Enter propagation and weather inputs
The model uses engineering approximations for planning, screening, and comparative studies. For compliance work, validate results with your adopted propagation standard.
Example data table
| Scenario | Frequency | Path | Humidity | Rain | Fog | Elevation | Total attenuation |
|---|---|---|---|---|---|---|---|
| Microwave backhaul | 15 GHz | 5 km | 70% | 25 mm/h | 0.20 g/m³ | 10° | 8.61 dB |
| Heavy weather link | 30 GHz | 8 km | 85% | 50 mm/h | 0.40 g/m³ | 5° | 35.30 dB |
| High-frequency path | 60 GHz | 2 km | 60% | 10 mm/h | 0.10 g/m³ | 20° | 51.88 dB |
Formula used
- Saturation vapor pressure: es = 6.112 × exp[(17.67 × T) / (T + 243.5)]
- Water vapor pressure: e = RH × es / 100
- Absolute humidity: ρv = 216.7 × e / (T + 273.15)
- Temperature ratio: θ = (T + 273.15) / 288.15
- Dry-air attenuation: γd = 0.00012 × f² × (P / 1013.25) / θ² × oxygen boost
- Water-vapor attenuation: γw = 0.000015 × f² × (ρv / 7.5) / θ² × vapor boost
- Slant path: Ls = L / max[sin(ε), 0.1]
- Rain attenuation: γr = k × Rα, where k and α vary with frequency
- Fog attenuation: γf = 0.08 × M × (f / 10)² / [1 + (f / 100)²]
- Total physical attenuation: A = Agas + Arain + Afog
- Design attenuation: Adesign = A + fade margin
How to use this calculator
- Enter the operating frequency in gigahertz for the path you are studying.
- Add the horizontal path length and the link elevation angle.
- Provide local weather values for temperature, pressure, and humidity.
- Enter rain rate and fog liquid water density when those effects matter.
- Set a fade margin to reflect your design allowance or reliability target.
- Click the calculate button to display losses above the form.
- Review gaseous, rain, and fog components before comparing the total.
- Use the CSV or PDF buttons to save the result summary.
Frequently asked questions
1) What does atmospheric attenuation mean?
It is the signal loss caused by gases, water vapor, rain, fog, and slant-path geometry while a wave travels through the atmosphere.

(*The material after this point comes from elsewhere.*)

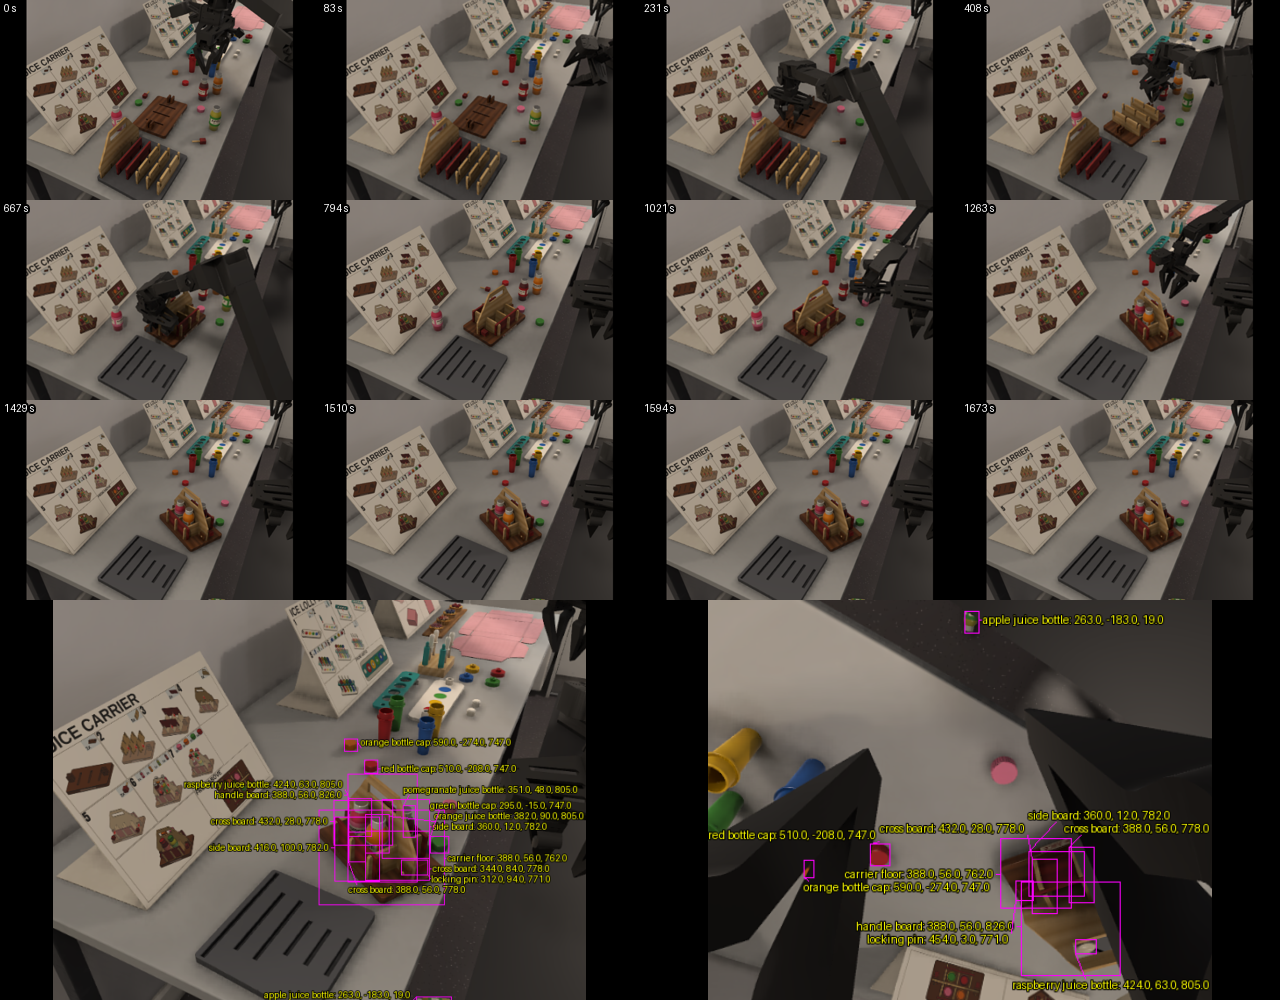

2) Why is elevation angle included?
Lower elevation angles increase the effective path through air and weather layers, so the same horizontal distance can produce noticeably higher attenuation.
3) Does humidity always matter?
Humidity matters more as frequency increases, especially near water-vapor absorption regions. At lower frequencies, its contribution is often smaller than rain loss.
4) Is rain loss calculated separately?
Yes. The calculator estimates specific rain attenuation from frequency and rain rate, then applies an effective weather path to produce total rain loss.
5) What is fog liquid water density?
It represents the mass of suspended liquid water per cubic meter of air. Dense fog has a larger value and usually causes stronger attenuation.
6) Should I trust the result for compliance work?
Use it for screening, planning, and comparisons. Formal compliance or contractual designs should still be checked against your required propagation standard.
7) What does design attenuation show?
It adds your chosen fade margin to the calculated physical loss, giving a more conservative figure for engineering decisions and link budgeting.
8) Can I export the results?
Yes. After calculating, use the CSV button for spreadsheet work or the PDF button for a quick report snapshot.